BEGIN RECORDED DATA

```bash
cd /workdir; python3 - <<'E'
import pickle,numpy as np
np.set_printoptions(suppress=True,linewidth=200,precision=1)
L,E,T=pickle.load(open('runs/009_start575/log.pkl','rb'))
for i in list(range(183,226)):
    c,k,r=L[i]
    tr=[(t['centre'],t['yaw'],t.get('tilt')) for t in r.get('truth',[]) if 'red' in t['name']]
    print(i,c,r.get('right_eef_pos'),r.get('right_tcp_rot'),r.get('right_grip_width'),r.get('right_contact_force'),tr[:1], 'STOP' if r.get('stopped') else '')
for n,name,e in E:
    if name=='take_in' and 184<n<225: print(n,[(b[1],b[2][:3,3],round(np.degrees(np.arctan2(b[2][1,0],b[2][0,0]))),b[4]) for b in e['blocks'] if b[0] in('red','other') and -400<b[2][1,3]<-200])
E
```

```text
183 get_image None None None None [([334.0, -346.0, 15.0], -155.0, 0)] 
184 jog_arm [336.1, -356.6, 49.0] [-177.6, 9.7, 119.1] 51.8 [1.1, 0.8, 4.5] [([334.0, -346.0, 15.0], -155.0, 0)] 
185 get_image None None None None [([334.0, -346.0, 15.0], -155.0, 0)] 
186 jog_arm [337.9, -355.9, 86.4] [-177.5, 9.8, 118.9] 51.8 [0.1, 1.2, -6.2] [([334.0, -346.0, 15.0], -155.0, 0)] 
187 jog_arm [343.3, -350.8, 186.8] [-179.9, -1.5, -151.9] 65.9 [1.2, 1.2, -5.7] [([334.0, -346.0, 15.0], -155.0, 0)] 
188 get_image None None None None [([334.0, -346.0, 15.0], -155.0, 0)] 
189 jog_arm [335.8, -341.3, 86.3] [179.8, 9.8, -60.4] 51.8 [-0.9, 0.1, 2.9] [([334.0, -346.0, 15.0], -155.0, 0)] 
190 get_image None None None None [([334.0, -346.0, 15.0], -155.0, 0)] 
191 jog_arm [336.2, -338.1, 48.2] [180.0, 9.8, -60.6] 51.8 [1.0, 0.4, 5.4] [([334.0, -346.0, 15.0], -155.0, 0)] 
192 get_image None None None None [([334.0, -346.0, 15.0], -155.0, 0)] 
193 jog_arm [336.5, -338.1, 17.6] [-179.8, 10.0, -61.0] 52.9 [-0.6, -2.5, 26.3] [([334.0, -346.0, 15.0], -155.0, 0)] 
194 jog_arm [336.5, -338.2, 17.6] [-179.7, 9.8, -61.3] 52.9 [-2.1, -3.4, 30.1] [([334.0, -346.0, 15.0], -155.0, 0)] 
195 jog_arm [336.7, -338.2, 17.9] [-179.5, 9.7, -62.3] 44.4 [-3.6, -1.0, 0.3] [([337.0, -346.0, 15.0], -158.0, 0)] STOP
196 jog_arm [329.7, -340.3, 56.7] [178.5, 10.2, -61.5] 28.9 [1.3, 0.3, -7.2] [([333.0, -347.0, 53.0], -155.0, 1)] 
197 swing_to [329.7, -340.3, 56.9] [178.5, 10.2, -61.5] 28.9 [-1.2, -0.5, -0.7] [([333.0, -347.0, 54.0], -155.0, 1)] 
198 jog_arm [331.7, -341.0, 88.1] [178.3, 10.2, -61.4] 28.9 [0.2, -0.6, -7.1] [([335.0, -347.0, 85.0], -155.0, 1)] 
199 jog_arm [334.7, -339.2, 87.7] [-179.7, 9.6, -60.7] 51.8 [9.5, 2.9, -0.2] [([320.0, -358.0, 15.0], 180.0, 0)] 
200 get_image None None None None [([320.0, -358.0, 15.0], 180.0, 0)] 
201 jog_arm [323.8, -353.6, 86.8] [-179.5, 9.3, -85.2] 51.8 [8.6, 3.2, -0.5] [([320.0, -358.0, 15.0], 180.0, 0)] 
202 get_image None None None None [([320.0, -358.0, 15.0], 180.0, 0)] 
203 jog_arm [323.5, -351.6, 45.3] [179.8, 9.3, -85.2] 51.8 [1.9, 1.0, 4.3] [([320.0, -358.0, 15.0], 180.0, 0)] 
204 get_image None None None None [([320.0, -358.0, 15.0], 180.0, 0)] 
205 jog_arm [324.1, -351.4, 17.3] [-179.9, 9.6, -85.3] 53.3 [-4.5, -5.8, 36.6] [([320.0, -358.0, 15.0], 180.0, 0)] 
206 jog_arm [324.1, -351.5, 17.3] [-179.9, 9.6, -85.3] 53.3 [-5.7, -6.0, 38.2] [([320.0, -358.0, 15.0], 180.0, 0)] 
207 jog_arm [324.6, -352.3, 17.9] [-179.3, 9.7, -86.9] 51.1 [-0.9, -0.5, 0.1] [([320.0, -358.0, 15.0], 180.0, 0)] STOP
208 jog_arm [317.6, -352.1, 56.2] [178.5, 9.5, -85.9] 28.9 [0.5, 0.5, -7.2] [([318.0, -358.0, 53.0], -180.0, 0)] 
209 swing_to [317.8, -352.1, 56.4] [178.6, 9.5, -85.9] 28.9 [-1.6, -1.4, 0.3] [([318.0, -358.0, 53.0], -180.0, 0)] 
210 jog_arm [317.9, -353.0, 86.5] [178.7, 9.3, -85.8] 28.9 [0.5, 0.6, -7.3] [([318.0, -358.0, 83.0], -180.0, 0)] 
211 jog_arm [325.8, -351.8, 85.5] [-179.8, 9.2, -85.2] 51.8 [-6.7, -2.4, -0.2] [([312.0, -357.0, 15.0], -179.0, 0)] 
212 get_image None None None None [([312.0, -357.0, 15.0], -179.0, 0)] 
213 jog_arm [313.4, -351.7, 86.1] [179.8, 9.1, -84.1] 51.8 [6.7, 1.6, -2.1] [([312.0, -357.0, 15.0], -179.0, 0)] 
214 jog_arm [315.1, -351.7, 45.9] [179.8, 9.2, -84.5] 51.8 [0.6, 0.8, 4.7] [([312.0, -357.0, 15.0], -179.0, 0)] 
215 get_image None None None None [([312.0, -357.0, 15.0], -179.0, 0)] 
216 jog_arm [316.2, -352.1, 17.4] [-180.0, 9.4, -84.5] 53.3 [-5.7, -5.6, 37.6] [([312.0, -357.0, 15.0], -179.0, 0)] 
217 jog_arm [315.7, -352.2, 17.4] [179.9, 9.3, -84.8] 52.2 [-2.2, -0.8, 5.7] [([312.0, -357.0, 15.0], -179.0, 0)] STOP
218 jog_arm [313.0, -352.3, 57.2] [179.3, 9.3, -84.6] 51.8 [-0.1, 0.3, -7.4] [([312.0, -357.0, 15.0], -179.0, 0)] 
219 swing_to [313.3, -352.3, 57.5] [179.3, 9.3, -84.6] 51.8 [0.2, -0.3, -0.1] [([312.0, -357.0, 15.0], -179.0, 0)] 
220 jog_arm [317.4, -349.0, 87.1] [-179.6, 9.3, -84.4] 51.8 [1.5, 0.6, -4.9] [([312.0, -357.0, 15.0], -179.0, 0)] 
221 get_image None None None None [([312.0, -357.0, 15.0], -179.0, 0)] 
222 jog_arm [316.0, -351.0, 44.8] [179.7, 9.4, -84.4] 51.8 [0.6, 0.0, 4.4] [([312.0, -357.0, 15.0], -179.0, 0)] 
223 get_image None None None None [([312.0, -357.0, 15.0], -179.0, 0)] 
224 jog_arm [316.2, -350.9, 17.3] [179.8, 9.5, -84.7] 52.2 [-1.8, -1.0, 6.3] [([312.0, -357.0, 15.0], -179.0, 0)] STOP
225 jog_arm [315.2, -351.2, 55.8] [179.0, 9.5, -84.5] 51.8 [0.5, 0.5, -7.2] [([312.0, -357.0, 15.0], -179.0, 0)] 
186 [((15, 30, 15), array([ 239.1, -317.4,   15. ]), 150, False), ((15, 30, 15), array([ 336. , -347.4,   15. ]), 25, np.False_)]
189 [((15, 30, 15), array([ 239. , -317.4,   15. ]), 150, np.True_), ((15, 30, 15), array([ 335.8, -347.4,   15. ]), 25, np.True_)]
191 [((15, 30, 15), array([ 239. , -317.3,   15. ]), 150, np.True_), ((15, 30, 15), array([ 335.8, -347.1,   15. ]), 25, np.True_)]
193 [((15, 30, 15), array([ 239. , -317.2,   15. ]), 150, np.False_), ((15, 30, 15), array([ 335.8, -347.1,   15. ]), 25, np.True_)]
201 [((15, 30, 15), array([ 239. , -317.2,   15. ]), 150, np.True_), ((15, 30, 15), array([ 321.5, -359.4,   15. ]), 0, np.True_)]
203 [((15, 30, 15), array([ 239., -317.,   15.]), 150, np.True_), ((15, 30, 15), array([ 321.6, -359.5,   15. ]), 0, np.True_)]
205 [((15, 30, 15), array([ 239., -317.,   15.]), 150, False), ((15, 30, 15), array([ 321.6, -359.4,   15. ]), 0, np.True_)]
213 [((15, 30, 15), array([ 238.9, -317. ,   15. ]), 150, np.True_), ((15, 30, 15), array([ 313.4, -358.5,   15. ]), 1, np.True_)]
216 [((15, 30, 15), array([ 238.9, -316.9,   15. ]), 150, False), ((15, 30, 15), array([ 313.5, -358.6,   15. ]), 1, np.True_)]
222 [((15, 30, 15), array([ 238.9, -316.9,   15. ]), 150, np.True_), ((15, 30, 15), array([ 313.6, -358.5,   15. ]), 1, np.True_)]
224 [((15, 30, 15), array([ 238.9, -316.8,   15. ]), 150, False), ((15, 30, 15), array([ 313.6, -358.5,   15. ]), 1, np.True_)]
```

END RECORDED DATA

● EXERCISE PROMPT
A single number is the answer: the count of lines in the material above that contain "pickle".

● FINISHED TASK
2